El mar también tenía un protagonismo especial. Platos como los chipirones de potera o el rodaballo a la plancha demostraban un compromiso con el producto fresco y de calidad. Sin embargo, es aquí donde aparecen las primeras grietas en la armadura de su reputación. Algunos comensales señalaron que ciertos platos, como los chipirones, se servían sin acompañamiento y a un precio que consideraban elevado, lo que ponía en tela de juicio la relación calidad-precio en partes específicas de su oferta.
Un final dulce y a veces amargo: los postres y las inconsistencias
El capítulo de los postres merece una mención aparte. En este terreno, El Verano volvía a brillar con luz propia. El arroz con leche, postre insignia de Asturias, era descrito como delicioso y espectacular. No se quedaban atrás la tarta de turrón o el flan de queso, creaciones caseras que ponían un broche de oro a la experiencia gastronómica para la mayoría de los clientes. Sin embargo, no todo era perfecto. La torrija, por ejemplo, fue una decepción para algunos, descrita como insípida y con una textura blanda, un punto bajo en una carta de postres por lo demás sobresaliente. Esta dualidad, la capacidad de alcanzar la excelencia en unos platos y fallar en otros, era una de las características que definían la experiencia en El Verano.
El servicio: entre la profesionalidad y el trato desigual
Posiblemente, el aspecto más polémico del Restaurante El Verano fue la atención al cliente. Numerosas opiniones alaban sin reservas la profesionalidad y amabilidad del personal. Se habla de camareros atentos, que asesoraban bien y que manejaban con soltura el comedor incluso en los momentos de máxima afluencia. Nombres propios como Miguel eran mencionados con gratitud por ofrecer un trato espectacular. Estas reseñas pintan la imagen de uno de esos bares donde el cliente se siente bien atendido y valorado.
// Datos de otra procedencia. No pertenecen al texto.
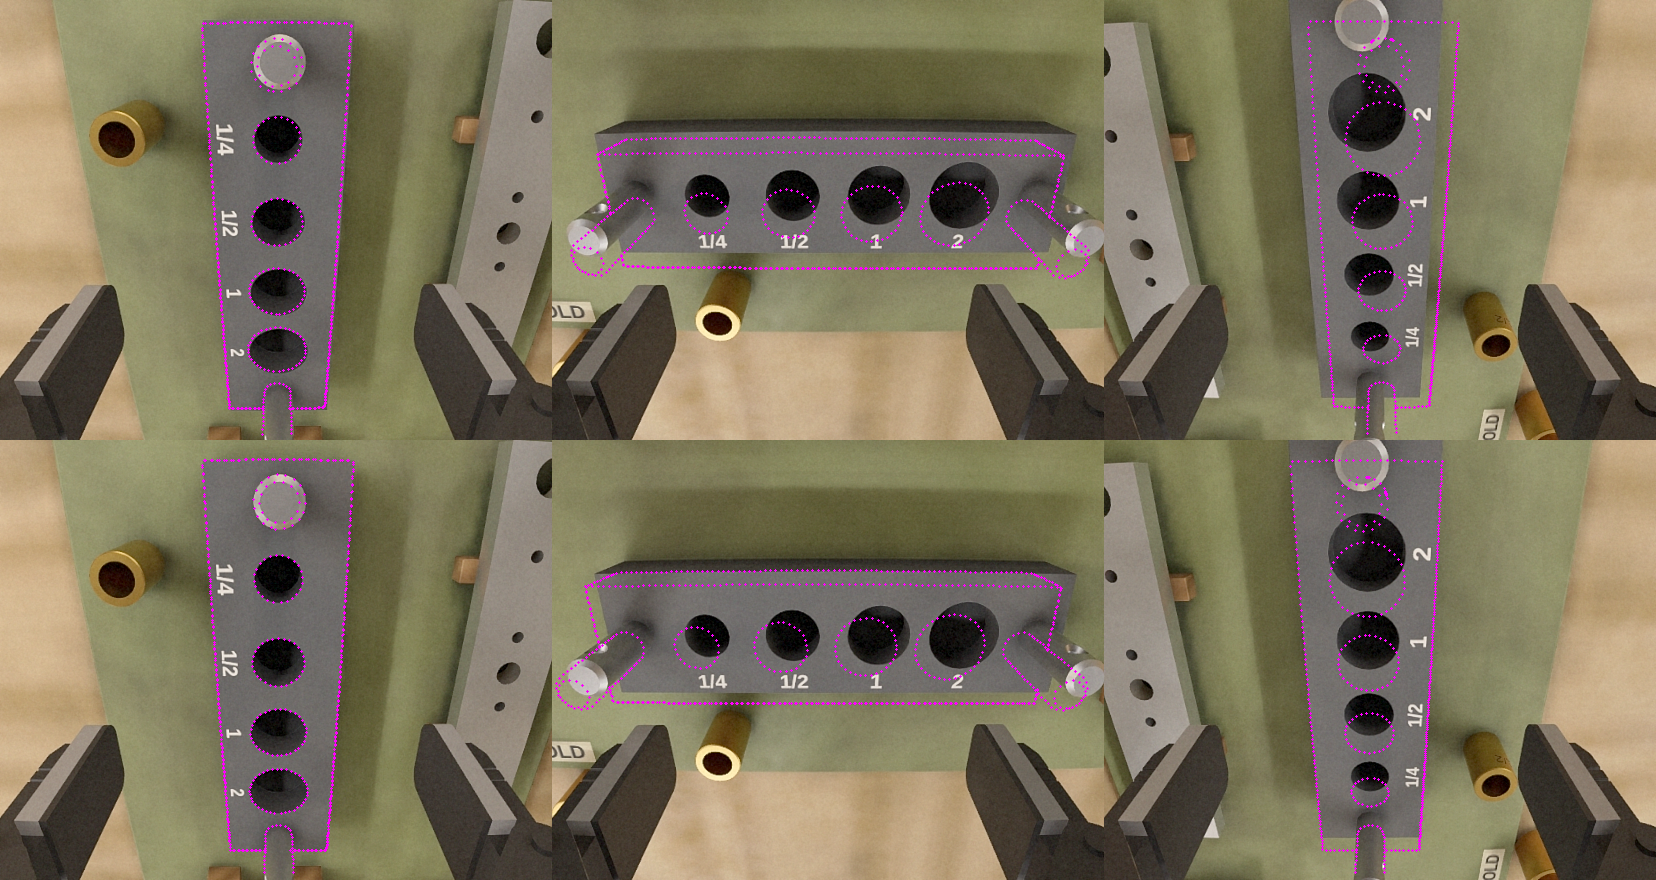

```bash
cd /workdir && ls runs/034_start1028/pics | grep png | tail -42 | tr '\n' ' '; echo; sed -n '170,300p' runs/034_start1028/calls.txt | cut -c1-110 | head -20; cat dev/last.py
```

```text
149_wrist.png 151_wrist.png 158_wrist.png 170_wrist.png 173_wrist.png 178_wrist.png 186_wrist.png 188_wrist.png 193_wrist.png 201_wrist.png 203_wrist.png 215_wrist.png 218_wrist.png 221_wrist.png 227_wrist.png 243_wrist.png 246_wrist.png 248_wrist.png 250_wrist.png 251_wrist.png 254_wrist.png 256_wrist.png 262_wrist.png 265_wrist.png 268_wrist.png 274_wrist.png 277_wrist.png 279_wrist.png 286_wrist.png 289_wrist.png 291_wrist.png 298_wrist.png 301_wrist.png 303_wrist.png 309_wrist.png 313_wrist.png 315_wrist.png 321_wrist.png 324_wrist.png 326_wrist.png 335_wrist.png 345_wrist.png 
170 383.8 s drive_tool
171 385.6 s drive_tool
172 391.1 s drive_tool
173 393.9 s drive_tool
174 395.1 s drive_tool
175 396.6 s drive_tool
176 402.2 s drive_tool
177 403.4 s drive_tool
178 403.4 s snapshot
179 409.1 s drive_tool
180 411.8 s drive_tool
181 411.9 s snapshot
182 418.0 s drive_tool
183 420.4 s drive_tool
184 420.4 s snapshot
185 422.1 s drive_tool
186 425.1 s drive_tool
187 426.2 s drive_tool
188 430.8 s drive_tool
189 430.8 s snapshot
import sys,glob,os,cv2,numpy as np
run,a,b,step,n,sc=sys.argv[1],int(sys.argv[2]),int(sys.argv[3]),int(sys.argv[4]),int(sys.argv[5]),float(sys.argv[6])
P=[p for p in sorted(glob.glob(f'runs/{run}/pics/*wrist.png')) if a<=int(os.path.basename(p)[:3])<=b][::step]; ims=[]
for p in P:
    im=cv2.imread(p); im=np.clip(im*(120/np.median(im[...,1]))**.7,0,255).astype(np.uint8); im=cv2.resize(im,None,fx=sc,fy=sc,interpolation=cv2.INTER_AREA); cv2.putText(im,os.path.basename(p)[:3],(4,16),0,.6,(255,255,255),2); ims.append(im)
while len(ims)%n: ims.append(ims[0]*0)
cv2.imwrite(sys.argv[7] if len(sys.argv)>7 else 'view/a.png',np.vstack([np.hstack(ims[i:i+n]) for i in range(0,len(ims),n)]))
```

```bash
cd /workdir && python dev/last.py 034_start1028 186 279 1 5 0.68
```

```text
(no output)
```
No obstante, una crítica recurrente y detallada enturbia esta imagen idílica. Varios clientes reportaron una notable diferencia de trato entre mesas. La sensación de ser ignorado, de tener que reclamar constantemente la atención para pedir el pan, las bebidas o los cubiertos, contrastaba dolorosamente con la atención inmediata y proactiva que recibían otras mesas, percibidas como de "más caché". Esta experiencia de sentirse un cliente de segunda categoría es uno de los fallos más graves que puede cometer un establecimiento, ya que ataca directamente la base de la hospitalidad. Este trato desigual sugiere una inconsistencia en el servicio que, para algunos, empañó por completo la calidad de la comida.
El legado final de un restaurante cerrado
Hoy, el Restaurante El Verano es un recuerdo. Su cierre permanente deja un vacío en la oferta gastronómica de Argüero. Su historia es la de un negocio que rozó la excelencia en muchos aspectos, especialmente en la ejecución de platos icónicos de la cocina asturiana. Fue, sin duda, uno de esos restaurantes con encanto rural que tanto se aprecian. Sin embargo, su trayectoria también sirve como recordatorio de que en la restauración no basta con tener un plato estrella. La consistencia en toda la carta, desde los entrantes hasta los postres, y, sobre todo, un servicio equitativo y profesional para cada cliente, son pilares fundamentales para construir una reputación sólida y duradera. El Verano será recordado por sus espectaculares cachopos y sus deliciosos postres, pero también por las sombras de un servicio que no siempre estuvo a la altura de su cocina.